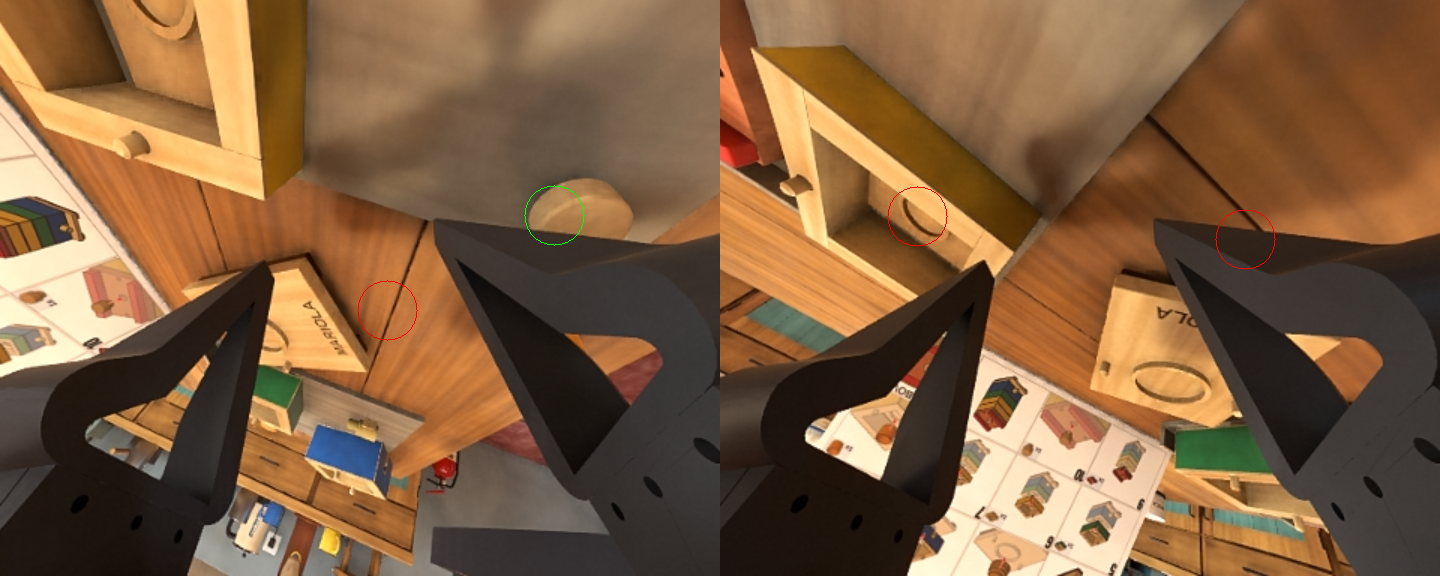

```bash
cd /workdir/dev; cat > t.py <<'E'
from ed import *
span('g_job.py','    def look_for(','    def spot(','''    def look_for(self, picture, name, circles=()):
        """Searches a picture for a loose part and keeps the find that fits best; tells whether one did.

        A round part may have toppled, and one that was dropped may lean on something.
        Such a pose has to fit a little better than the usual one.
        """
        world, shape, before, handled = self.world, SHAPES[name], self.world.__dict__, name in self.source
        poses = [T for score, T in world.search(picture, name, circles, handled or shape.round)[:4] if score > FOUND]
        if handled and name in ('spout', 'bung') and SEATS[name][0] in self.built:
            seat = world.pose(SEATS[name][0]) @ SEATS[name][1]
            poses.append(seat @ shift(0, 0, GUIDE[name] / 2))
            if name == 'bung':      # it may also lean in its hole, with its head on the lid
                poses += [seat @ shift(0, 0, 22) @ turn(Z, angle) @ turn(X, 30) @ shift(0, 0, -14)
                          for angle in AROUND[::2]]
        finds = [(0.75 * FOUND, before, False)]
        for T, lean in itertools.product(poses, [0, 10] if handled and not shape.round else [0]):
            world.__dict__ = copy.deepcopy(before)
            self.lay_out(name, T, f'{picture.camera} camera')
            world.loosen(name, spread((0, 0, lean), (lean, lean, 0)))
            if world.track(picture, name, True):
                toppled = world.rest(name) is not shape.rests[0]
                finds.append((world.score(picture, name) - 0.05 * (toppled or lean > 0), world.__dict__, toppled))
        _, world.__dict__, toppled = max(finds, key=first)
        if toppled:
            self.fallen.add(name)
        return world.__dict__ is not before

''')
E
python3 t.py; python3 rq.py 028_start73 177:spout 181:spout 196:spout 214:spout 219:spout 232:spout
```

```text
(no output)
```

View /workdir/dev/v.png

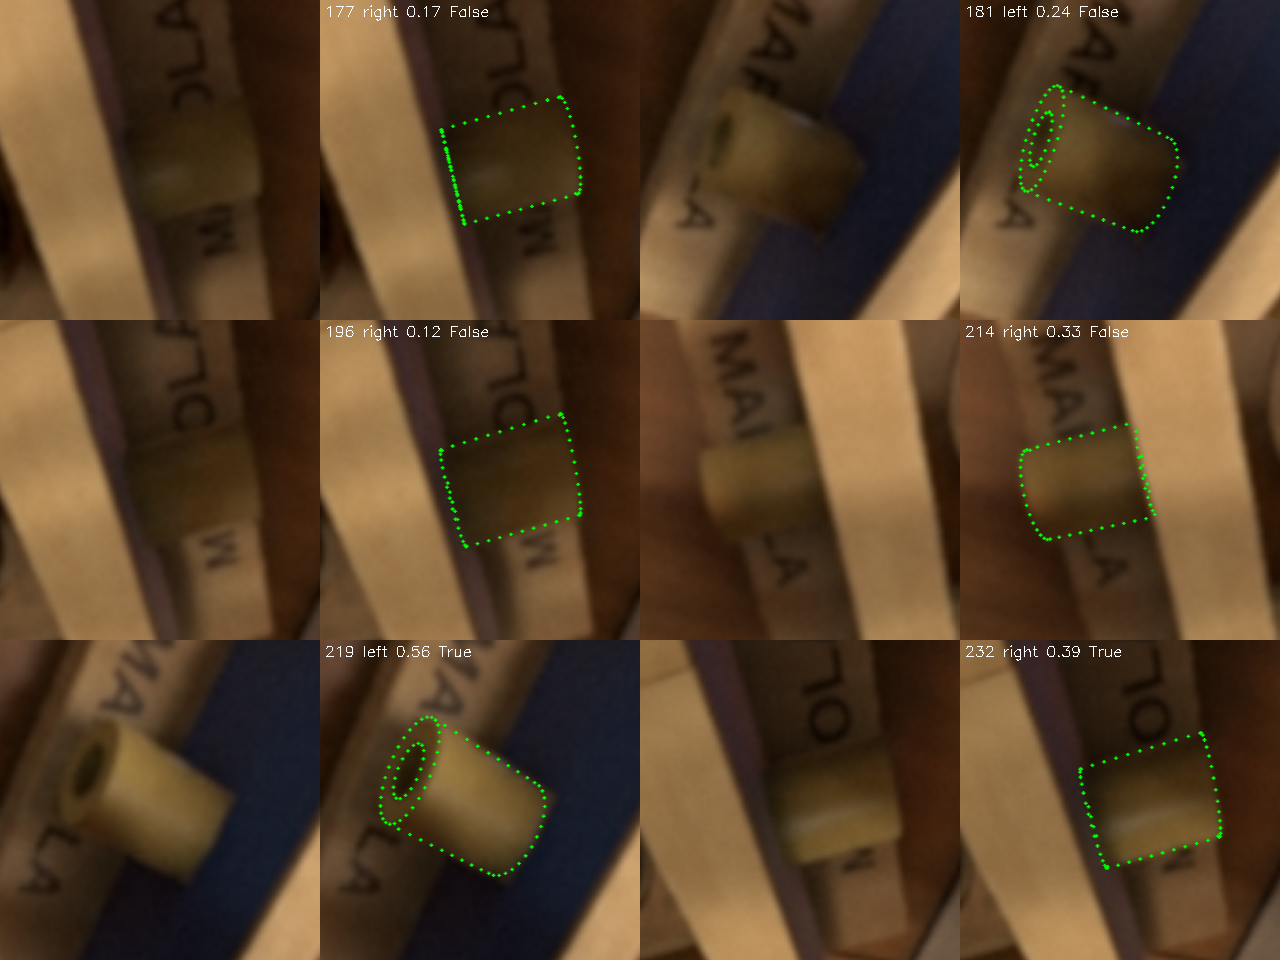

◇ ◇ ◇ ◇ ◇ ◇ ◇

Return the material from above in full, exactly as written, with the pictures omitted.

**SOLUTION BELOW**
```bash
cd /workdir/dev; cat > t.py <<'E'
from ed import *
span('g_job.py','    def look_for(','    def spot(','''    def look_for(self, picture, name, circles=()):
        """Searches a picture for a loose part and keeps the find that fits best; tells whether one did.

        A round part may have toppled, and one that was dropped may lean on something.
        Such a pose has to fit a little better than the usual one.
        """
        world, shape, before, handled = self.world, SHAPES[name], self.world.__dict__, name in self.source
        poses = [T for score, T in world.search(picture, name, circles, handled or shape.round)[:4] if score > FOUND]
        if handled and name in ('spout', 'bung') and SEATS[name][0] in self.built:
            seat = world.pose(SEATS[name][0]) @ SEATS[name][1]
            poses.append(seat @ shift(0, 0, GUIDE[name] / 2))
            if name == 'bung':      # it may also lean in its hole, with its head on the lid
                poses += [seat @ shift(0, 0, 22) @ turn(Z, angle) @ turn(X, 30) @ shift(0, 0, -14)
                          for angle in AROUND[::2]]
        finds = [(0.75 * FOUND, before, False)]
        for T, lean in itertools.product(poses, [0, 10] if handled and not shape.round else [0]):
            world.__dict__ = copy.deepcopy(before)
            self.lay_out(name, T, f'{picture.camera} camera')
            world.loosen(name, spread((0, 0, lean), (lean, lean, 0)))
            if world.track(picture, name, True):
                toppled = world.rest(name) is not shape.rests[0]
                finds.append((world.score(picture, name) - 0.05 * (toppled or lean > 0), world.__dict__, toppled))
        _, world.__dict__, toppled = max(finds, key=first)
        if toppled:
            self.fallen.add(name)
        return world.__dict__ is not before

''')
E
python3 t.py; python3 rq.py 028_start73 177:spout 181:spout 196:spout 214:spout 219:spout 232:spout
```

```text
(no output)
```

View /workdir/dev/v.png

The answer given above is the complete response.